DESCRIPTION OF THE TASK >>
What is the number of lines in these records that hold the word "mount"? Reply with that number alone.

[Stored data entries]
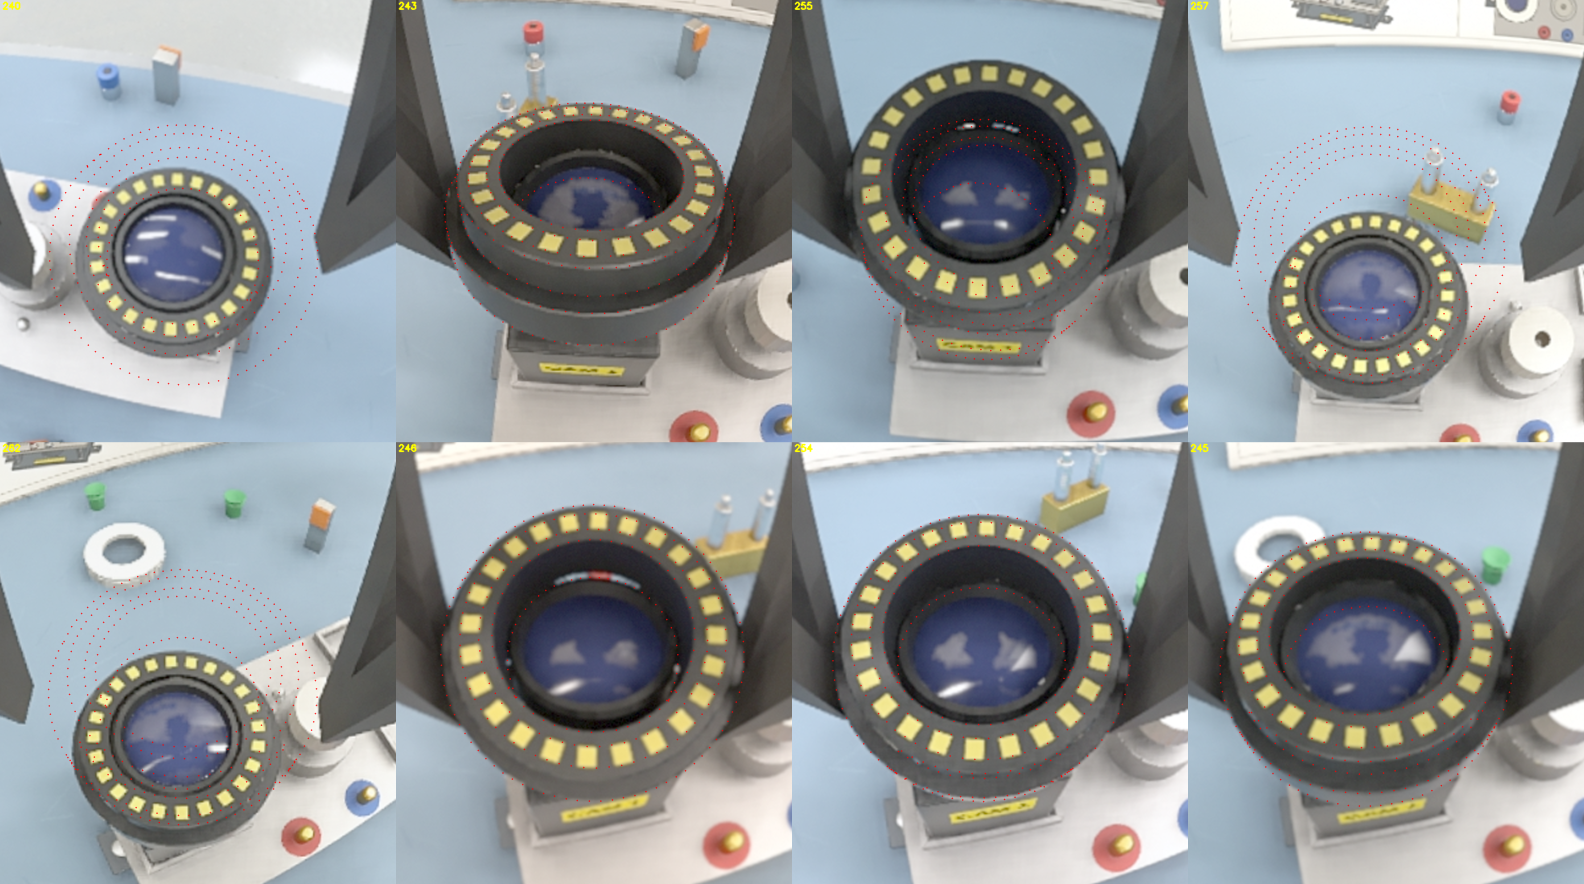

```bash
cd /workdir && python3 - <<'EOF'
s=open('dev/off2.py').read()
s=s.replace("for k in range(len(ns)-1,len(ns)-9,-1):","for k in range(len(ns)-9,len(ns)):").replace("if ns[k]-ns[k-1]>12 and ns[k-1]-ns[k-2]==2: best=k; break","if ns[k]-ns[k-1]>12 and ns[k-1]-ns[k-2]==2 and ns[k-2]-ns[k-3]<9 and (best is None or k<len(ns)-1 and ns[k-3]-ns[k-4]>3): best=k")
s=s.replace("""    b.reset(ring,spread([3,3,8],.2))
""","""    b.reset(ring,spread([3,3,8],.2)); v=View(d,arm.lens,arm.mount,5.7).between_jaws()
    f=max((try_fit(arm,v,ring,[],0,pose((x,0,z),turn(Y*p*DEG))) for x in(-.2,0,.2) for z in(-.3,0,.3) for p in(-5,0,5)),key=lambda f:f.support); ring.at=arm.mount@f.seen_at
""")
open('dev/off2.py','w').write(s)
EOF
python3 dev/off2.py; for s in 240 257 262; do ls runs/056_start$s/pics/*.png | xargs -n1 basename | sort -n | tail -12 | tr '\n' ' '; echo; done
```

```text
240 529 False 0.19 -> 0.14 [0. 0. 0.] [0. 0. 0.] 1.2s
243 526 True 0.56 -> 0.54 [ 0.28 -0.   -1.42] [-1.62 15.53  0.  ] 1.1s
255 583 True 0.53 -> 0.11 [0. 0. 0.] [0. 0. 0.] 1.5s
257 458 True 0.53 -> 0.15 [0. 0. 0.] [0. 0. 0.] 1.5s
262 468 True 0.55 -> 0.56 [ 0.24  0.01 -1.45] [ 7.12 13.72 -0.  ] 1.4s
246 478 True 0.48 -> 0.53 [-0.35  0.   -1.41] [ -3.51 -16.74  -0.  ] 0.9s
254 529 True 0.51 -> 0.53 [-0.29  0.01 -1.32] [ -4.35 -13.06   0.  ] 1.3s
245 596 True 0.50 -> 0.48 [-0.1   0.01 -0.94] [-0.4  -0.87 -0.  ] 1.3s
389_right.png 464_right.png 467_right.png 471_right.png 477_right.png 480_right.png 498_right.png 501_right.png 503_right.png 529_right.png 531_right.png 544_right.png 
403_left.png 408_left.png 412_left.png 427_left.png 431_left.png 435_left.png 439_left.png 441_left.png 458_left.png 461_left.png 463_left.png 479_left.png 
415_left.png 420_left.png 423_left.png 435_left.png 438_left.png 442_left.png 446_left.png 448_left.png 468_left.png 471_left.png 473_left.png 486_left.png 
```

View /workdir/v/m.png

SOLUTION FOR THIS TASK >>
2